Strategy used to evaluate whether join operations are pushed down. Set to AUTOMATIC to enable cost-based join pushdown, or EAGER to push down joins whenever possible. Note that EAGER can push down joins even when table statistics are unavailable, which may result in degraded query performance. Because of this, EAGER is only recommended for testing and troubleshooting purposes.

AUTOMATIC

Dynamic filtering#

Dynamic filtering is enabled by default. It causes the connector to wait for dynamic filtering to complete before starting a JDBC query.

You can disable dynamic filtering by setting the dynamic-filtering.enabled property in your catalog configuration file to false.

Wait timeout#

By default, table scans on the connector are delayed up to 20 seconds until dynamic filters are collected from the build side of joins. Using a large timeout can potentially result in more detailed dynamic filters. However, it can also increase latency for some queries.

You can configure the dynamic-filtering.wait-timeout property in your catalog properties file:

dynamic-filtering.wait-timeout=1m

You can use the dynamic_filtering_wait_timeout catalog session property in a specific session:

SET SESSION example.dynamic_filtering_wait_timeout = 1s;

Compaction#

The maximum size of dynamic filter predicate, that is pushed down to the connector during table scan for a column, is configured using the domain-compaction-threshold property in the catalog properties file:

domain-compaction-threshold=100

You can use the domain_compaction_threshold catalog session property:

SET SESSION domain_compaction_threshold = 10;

By default, domain-compaction-threshold is set to 32. When the dynamic predicate for a column exceeds this threshold, it is compacted into a single range predicate.

For example, if the dynamic filter collected for a date column dt on the fact table selects more than 32 days, the filtering condition is simplified from dt IN ('2020-01-10', '2020-01-12',..., '2020-05-30') to dt BETWEEN '2020-01-10' AND '2020-05-30'. Using a large threshold can result in increased table scan overhead due to a large IN list getting pushed down to the data source.

Metrics#

Metrics about dynamic filtering are reported in a JMX table for each catalog:

jmx.current."io.trino.plugin.jdbc:name=example,type=dynamicfilteringstats"

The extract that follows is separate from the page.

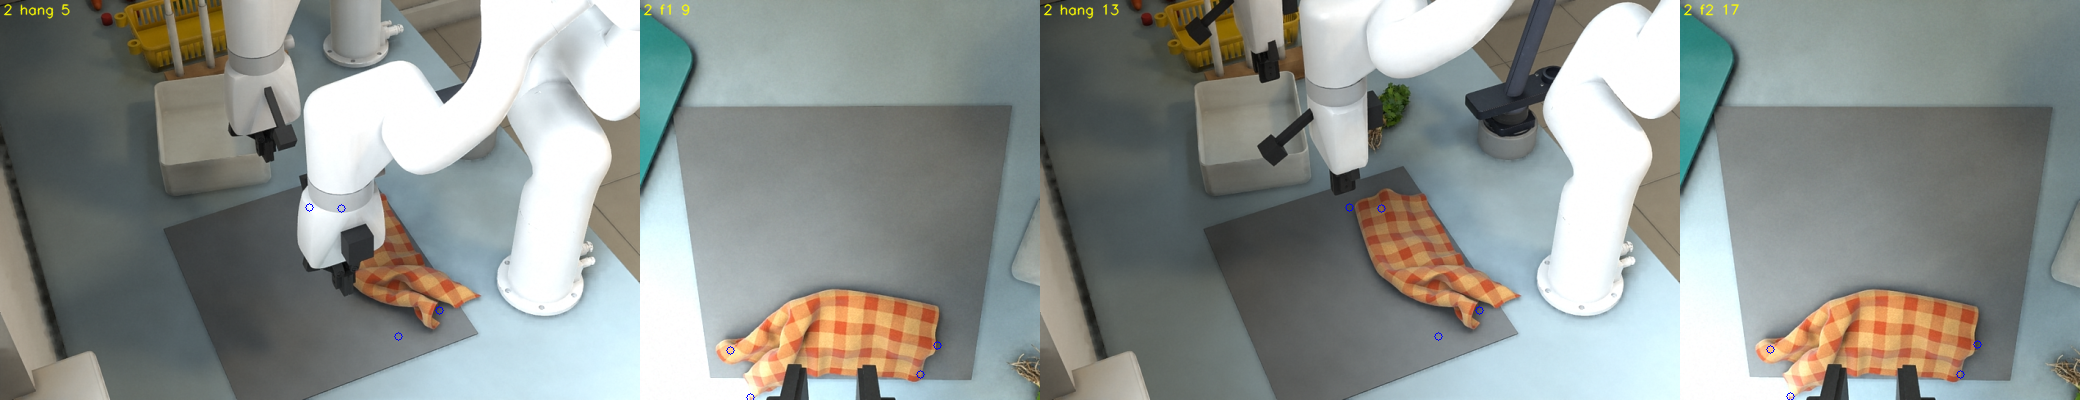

Metrics include information about the total number of dynamic filters, the number of completed dynamic filters, the number of available dynamic filters and the time spent waiting for dynamic filters.

Starburst Cached Views#

The connectors supports table scan redirection to improve performance and reduce load on the data source.

Parallelism#

The connector is able to read data from SingleStore using multiple parallel connections for tables partitioned as described in the SingleStore documentation.

Security#

The SingleStore connector includes a number of security-related features, detailed in the following sections.

Kerberos authentication#

The connector supports Kerberos authentication. Use the following properties in the catalog properties file to configure it.

singlestore.authentication.type=KERBEROS
kerberos.client.principal=example@example.com
kerberos.client.keytab=etc/kerberos/example.keytab
kerberos.config=etc/kerberos/krb5.conf

With this configuration the user example@example.com, defined in the principal property, is used to connect to the database, and the related Kerberos service ticket is located in the example.keytab file.

The SingleStore connector authenticates to Kerberos using the Java Authentication and Authorization Service (JAAS). The file is set via the java.security.auth.login.config JVM system property. If this system property is not set, the connector automatically generates a file with the following contents using values from the catalog configuration, and sets the system property to the path of the generated file.

Krb5ConnectorContext {
  com.sun.security.auth.module.Krb5LoginModule required
  useKeyTab=true
  storeKey=true
  doNotPrompt=true
  isInitiator=true
  principal="${kerberos.client.principal}"
  keyTab="${kerberos.client.keytab}";
 };

A single JAAS configuration file is shared for the entire JVM. This means multiple SingleStore catalogs must use the same principal and keytab. Users can create their own JAAS configuration and set the system property in the jvm.config configuration, however there must be a Krb5ConnectorContext for the connector to work correctly.